Holy shining sun, light radiance, radiance
Brother, come to us
I strip off my clothes and stand in the cold wind, kissed by the last rays of the solstice sun. I run with the strangers, run into the ocean, and I don’t stop until the cold closes around my body and salt water stings my flesh.
We are opening up in sweet surrender
To the numenous love light of the One
I return to the fire where naked bodies sway, drums pulse out a pagan beat, salt-crusted hair hugs cold bare skin.
We all come from the Goddess
And to her we shall return
This is exactly what I was longing for at Pentecost. My naked toes dig into the sand of the earth, the biting wind on my naked skin, the glow of fire on my cheeks, the salt water dripping off my limbs. I throw my head back and laugh, and then my feet begin to dance.
NOTE: The above experience happened two years ago at Pentecost and the Summer Solstice, respectively. As of today I still work for the church mentioned here and I deeply respect its liturgy, faith, and practices. It has been an amazing experience to work for a Christian community so committed to love and respect that they continue to provide me with the best workplace I have ever had, regardless of my religious affiliation.

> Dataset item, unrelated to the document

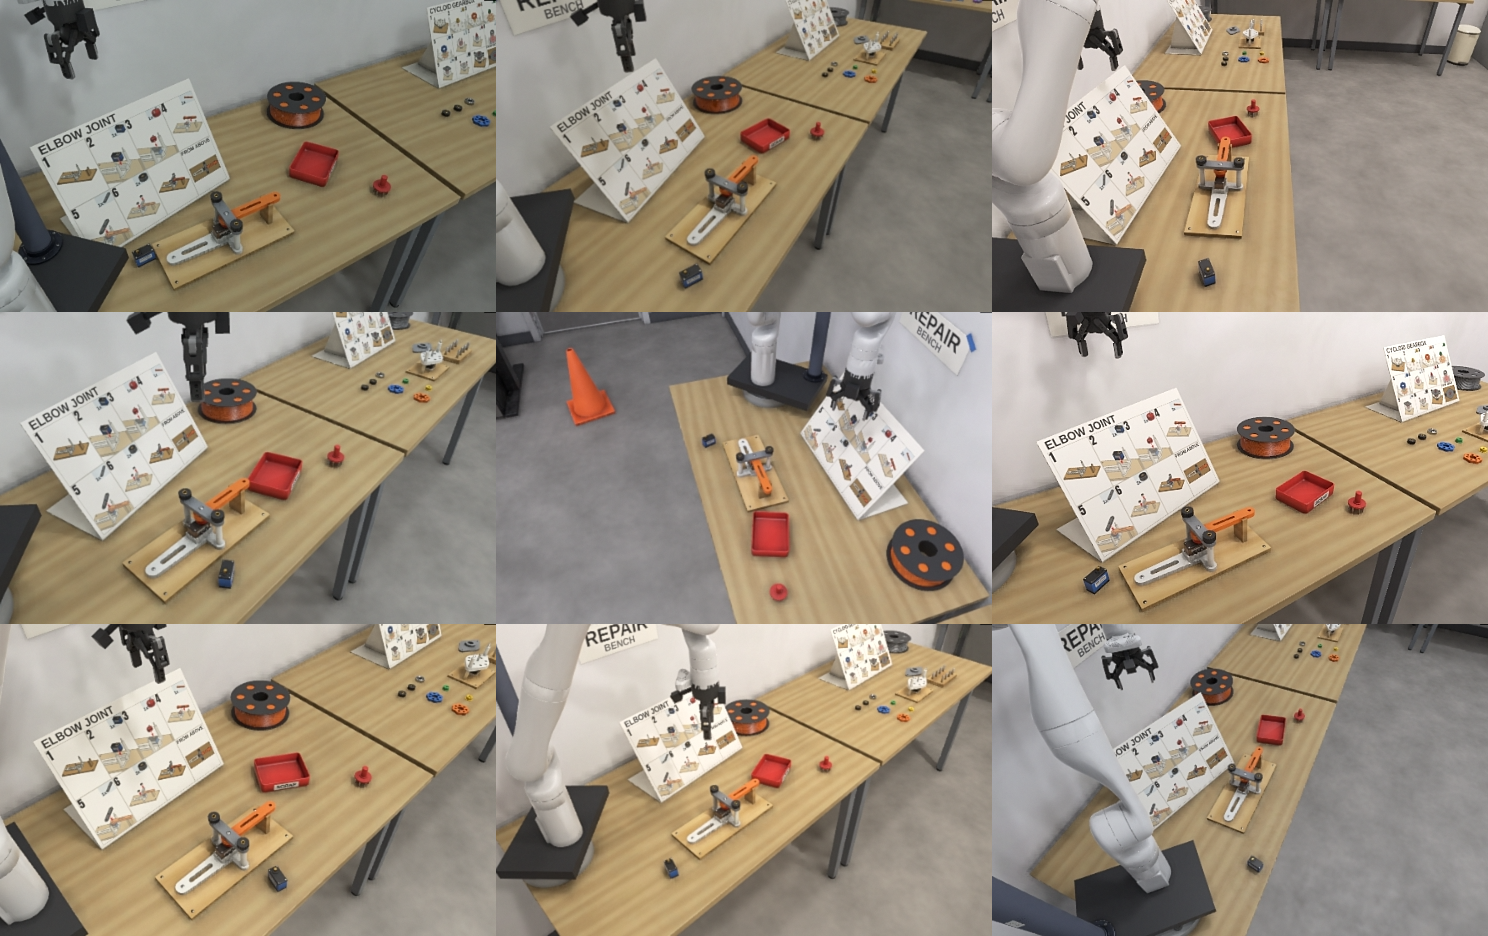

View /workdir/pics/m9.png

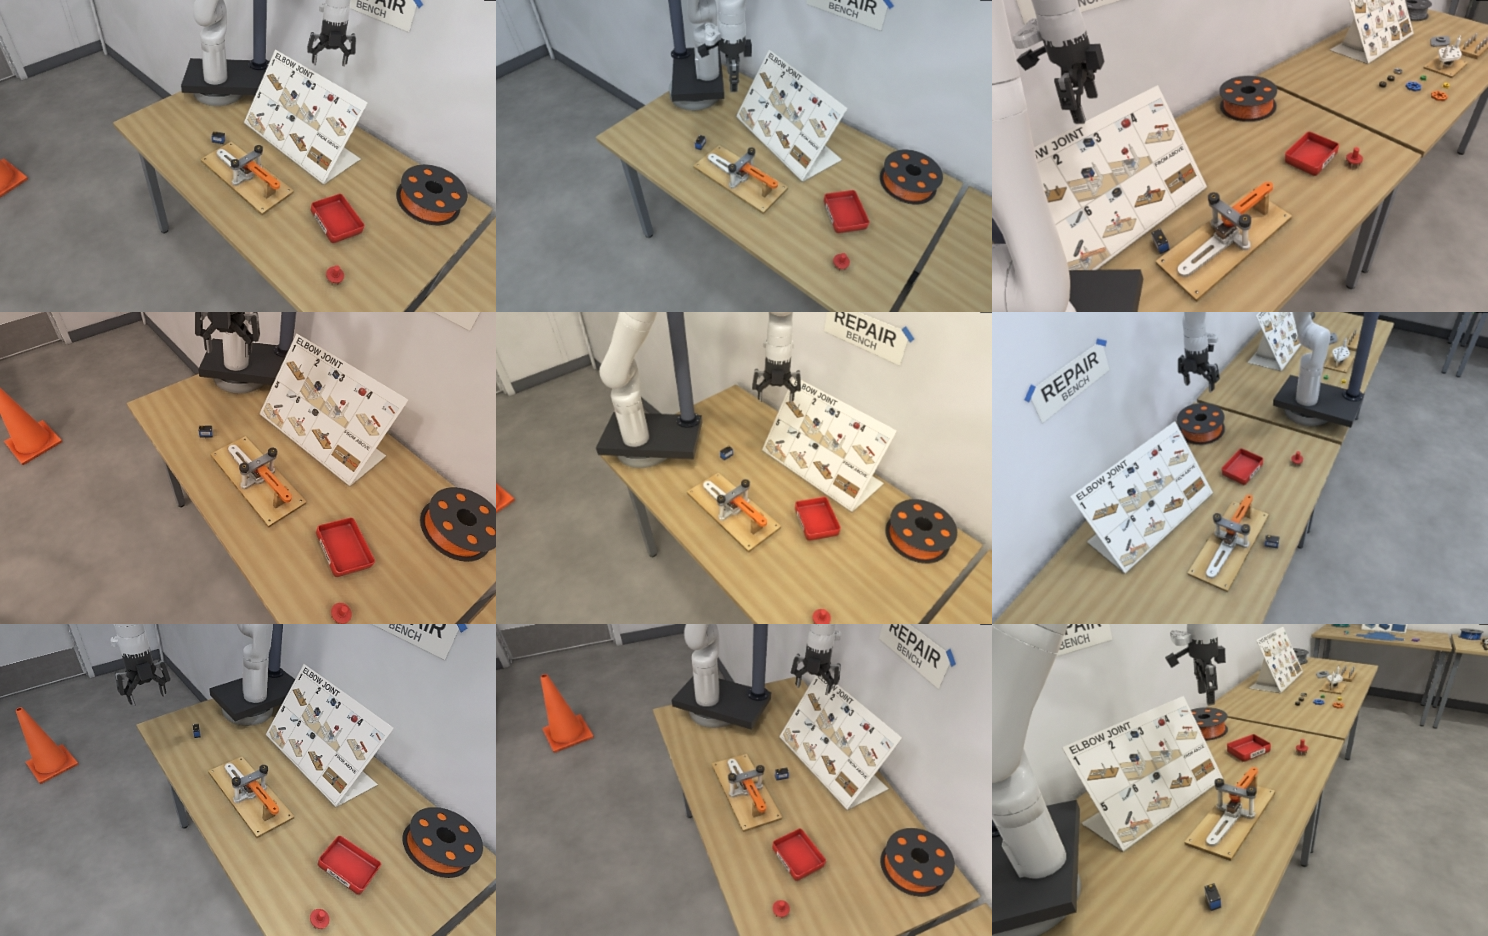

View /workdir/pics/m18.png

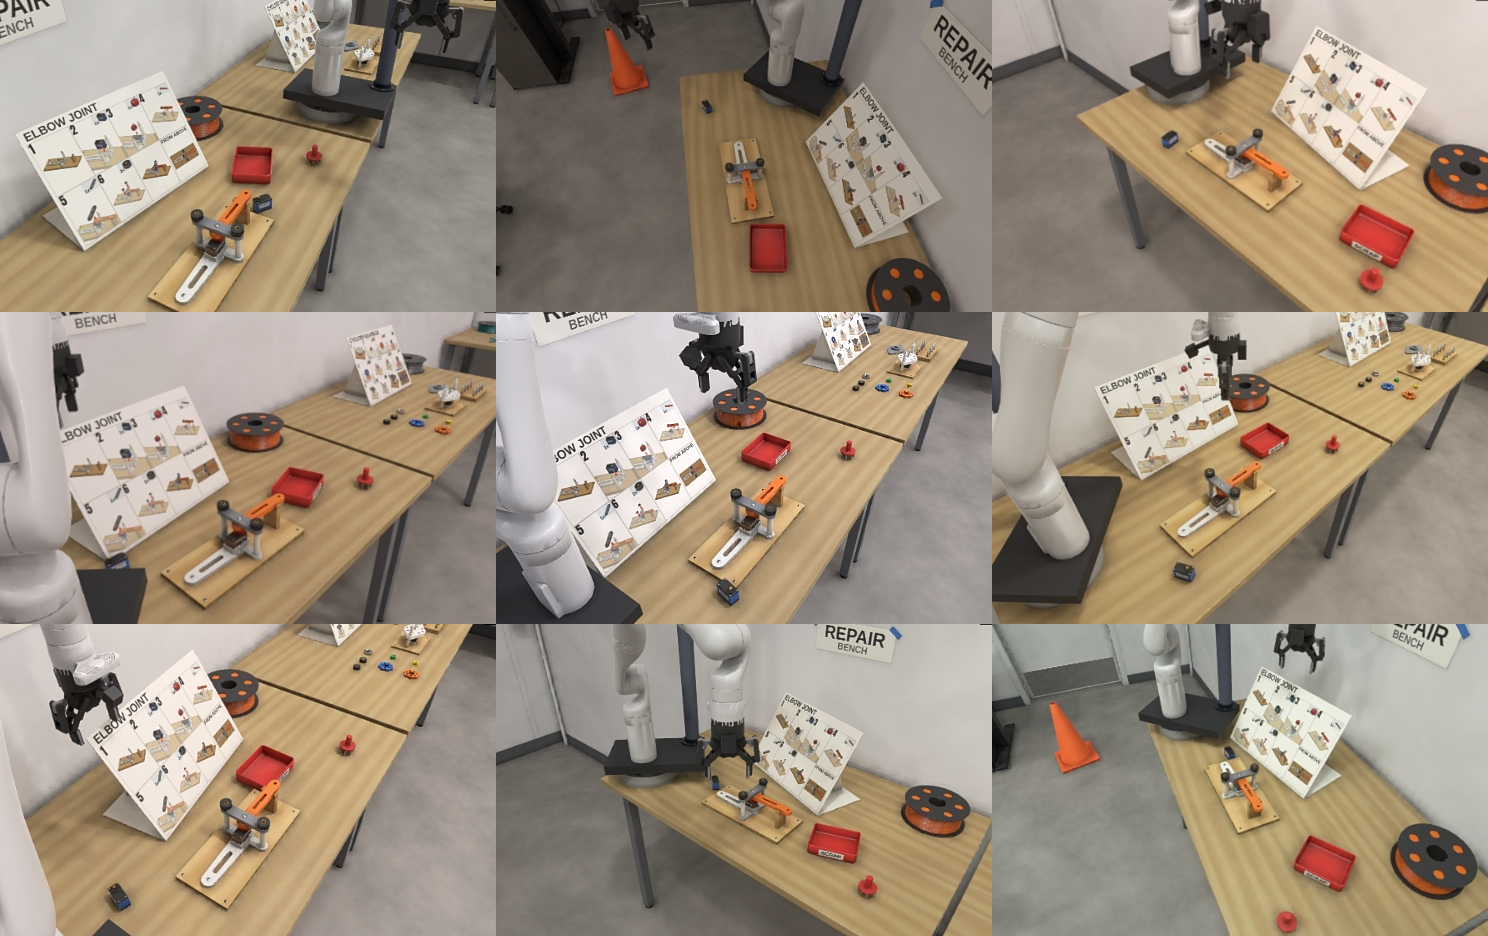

On another note, I realize that I have been focusing heavily on my personal experiences. Almost every time I sit down to write, I plan on exploring theology and intellectual issues. Instead, I have written about my experiences with signs, music, and storytelling. I am reminded of a conversation I had with Dr. Paul Louis Metzger last year. Being a graduate of the bible college in which he teaches, I expected our conversation to center around theology, but contrary to my intention, I kept talking about my experiences with Paganism and he made a comment about Christians needing to pay more attention to “phenomenology”. If an emphasis on experience over theology is indeed a Pagan trademark, maybe my being a relatively new Pagan explains why I am currently so drawn to the former.